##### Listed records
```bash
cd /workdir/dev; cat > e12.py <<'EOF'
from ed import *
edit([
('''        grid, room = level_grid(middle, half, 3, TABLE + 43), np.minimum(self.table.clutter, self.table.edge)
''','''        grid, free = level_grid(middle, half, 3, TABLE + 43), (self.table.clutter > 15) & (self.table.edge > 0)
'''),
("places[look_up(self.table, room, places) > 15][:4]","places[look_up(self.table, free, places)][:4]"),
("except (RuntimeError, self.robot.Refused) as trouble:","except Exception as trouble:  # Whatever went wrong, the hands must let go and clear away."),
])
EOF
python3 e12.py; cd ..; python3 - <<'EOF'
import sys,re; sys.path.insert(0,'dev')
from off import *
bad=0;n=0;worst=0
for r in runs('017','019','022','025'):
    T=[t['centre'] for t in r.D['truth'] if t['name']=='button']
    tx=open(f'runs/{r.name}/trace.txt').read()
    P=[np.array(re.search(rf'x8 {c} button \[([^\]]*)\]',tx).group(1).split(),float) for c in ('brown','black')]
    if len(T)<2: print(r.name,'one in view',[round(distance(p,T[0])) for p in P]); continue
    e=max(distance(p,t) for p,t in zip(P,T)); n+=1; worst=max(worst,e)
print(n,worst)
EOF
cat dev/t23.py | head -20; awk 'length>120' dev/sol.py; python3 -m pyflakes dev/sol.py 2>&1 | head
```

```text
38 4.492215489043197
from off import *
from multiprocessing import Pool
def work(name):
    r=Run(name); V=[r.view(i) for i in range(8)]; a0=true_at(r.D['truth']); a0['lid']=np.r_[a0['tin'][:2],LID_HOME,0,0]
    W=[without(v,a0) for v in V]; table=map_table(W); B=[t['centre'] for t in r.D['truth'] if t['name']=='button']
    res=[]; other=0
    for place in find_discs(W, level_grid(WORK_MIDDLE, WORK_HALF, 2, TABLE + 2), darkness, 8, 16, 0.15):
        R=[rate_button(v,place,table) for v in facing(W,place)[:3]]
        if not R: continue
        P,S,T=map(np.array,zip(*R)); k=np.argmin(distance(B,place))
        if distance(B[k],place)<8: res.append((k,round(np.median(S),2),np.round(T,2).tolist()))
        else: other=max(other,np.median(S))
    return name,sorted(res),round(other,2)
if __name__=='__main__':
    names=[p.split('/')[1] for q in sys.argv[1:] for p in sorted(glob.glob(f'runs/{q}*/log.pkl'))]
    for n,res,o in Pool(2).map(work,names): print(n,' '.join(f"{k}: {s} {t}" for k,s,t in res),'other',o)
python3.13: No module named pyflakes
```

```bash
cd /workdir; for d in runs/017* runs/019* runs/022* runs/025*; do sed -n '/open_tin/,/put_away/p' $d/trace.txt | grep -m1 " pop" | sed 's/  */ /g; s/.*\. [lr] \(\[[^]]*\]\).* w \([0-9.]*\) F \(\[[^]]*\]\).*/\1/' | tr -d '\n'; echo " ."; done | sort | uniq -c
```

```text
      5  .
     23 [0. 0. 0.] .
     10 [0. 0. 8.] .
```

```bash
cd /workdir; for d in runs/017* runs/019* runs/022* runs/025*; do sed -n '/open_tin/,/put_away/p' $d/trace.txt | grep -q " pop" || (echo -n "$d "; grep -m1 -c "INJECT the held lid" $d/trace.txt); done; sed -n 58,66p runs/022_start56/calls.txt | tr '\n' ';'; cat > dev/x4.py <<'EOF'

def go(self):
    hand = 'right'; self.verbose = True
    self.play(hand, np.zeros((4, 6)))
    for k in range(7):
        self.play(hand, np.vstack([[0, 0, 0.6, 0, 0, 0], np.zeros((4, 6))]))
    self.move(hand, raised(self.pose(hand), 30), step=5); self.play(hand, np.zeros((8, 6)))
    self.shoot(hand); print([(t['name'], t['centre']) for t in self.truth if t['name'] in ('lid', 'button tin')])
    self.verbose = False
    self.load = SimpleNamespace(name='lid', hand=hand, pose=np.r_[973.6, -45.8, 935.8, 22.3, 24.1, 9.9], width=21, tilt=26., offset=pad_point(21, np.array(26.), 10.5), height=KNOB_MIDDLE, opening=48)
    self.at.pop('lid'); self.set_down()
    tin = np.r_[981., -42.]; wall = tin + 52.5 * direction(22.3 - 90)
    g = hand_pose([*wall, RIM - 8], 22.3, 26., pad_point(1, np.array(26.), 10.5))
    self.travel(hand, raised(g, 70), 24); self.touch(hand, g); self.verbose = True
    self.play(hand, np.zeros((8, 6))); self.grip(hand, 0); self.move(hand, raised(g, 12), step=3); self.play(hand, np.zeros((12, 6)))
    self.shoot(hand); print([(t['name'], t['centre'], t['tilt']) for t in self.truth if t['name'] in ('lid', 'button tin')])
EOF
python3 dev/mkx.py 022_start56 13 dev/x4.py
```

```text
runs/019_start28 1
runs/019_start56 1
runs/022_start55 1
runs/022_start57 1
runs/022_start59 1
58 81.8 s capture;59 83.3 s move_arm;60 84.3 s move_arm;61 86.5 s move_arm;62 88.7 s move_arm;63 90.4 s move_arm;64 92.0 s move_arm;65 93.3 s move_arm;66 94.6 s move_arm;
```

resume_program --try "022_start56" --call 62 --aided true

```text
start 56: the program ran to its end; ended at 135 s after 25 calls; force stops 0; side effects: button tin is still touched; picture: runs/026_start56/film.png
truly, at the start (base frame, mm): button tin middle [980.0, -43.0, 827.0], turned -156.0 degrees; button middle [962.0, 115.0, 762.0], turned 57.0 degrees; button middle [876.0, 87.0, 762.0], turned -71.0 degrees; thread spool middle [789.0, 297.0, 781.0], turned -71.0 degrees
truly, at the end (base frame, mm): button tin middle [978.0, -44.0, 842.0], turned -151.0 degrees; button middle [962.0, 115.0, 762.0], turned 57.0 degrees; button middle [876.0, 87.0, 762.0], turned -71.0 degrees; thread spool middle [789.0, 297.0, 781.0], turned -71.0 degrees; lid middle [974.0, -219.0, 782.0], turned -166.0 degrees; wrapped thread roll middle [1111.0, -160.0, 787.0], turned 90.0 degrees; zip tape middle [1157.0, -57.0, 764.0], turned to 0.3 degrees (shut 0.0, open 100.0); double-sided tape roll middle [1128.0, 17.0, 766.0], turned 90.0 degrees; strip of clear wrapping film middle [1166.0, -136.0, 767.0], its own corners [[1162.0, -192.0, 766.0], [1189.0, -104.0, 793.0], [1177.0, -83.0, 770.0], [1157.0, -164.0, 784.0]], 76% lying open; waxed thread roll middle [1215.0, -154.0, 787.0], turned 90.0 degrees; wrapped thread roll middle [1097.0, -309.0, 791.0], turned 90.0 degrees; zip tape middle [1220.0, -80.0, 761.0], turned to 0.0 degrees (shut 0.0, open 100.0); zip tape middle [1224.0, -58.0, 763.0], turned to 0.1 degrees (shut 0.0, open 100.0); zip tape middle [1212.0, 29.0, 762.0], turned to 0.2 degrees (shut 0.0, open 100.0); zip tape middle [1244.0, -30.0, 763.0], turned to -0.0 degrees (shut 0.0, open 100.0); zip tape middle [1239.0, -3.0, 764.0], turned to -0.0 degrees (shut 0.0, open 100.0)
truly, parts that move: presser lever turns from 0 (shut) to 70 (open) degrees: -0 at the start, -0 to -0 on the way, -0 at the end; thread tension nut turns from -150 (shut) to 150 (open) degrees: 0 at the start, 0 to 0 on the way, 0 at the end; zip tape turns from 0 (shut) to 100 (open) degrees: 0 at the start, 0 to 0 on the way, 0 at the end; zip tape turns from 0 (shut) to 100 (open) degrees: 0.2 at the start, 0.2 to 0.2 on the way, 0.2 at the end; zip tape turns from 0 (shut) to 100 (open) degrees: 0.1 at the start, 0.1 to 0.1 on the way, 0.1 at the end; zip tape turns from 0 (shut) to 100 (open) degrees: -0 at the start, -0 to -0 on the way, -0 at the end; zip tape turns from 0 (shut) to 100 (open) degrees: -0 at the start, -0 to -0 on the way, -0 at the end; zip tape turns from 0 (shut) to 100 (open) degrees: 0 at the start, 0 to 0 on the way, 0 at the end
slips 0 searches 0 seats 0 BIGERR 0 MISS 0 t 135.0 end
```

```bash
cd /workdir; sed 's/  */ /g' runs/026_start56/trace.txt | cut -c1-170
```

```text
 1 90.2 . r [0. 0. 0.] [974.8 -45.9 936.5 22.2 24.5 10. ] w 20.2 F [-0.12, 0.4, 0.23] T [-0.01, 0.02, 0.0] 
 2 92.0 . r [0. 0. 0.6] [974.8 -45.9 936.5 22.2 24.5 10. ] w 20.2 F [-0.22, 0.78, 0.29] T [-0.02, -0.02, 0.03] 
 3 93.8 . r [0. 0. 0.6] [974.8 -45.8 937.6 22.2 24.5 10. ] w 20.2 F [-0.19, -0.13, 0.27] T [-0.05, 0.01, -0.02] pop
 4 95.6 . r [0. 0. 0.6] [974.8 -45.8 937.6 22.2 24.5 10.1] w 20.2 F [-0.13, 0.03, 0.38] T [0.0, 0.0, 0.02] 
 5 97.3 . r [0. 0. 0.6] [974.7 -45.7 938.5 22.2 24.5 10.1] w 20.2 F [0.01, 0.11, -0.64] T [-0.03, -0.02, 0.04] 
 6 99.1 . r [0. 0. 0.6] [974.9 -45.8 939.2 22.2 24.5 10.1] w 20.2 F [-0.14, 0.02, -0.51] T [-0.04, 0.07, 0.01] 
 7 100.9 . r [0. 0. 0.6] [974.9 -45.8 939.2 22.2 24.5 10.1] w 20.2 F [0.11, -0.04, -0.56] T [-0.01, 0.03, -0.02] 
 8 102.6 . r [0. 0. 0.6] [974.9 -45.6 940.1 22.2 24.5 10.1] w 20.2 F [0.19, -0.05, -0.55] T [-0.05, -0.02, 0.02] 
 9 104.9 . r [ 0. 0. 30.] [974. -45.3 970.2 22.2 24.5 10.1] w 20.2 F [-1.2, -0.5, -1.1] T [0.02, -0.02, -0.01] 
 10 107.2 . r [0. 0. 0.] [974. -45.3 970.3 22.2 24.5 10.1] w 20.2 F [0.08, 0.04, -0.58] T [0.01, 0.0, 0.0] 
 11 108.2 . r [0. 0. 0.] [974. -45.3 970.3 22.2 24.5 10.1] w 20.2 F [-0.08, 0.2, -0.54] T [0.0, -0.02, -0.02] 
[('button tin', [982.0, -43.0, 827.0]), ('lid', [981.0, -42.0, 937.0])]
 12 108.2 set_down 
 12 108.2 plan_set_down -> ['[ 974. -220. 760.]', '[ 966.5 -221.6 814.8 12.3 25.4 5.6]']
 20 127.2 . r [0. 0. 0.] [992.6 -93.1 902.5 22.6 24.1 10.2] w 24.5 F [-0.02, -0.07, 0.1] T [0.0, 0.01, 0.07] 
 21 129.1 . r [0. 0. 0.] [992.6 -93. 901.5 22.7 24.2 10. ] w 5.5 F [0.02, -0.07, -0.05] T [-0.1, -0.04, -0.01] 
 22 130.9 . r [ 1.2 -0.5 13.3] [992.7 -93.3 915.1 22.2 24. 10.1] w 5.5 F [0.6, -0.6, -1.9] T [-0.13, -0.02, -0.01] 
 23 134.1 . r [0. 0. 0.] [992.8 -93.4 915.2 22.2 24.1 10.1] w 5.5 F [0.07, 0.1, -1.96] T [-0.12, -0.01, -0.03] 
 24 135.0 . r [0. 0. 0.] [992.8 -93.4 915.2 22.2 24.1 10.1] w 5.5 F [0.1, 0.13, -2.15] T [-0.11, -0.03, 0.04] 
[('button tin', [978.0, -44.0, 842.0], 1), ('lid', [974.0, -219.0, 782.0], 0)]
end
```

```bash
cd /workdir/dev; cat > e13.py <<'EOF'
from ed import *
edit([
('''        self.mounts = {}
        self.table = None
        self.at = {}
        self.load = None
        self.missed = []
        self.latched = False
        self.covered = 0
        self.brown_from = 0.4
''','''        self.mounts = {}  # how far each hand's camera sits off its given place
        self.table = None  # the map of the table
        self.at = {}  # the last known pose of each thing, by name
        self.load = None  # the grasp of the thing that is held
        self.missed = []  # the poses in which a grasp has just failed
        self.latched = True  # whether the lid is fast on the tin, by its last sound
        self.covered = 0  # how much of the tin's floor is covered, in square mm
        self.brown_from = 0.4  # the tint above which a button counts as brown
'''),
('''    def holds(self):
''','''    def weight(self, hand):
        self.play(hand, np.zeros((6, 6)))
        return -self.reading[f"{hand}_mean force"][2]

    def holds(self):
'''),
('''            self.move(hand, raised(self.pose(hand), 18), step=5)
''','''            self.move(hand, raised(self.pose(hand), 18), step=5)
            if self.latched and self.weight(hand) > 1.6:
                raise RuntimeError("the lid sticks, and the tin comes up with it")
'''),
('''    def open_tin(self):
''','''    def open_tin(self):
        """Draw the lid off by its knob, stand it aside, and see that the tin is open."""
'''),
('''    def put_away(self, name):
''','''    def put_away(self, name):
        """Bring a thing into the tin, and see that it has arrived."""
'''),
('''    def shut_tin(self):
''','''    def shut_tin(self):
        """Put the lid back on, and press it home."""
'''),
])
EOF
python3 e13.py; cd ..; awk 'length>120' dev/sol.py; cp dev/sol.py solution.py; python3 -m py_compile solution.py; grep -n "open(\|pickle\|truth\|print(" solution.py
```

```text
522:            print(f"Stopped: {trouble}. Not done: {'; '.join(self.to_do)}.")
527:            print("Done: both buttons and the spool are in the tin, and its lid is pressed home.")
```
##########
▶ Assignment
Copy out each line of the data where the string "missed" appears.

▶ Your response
        self.missed = []
        self.missed = []  # the poses in which a grasp has just failed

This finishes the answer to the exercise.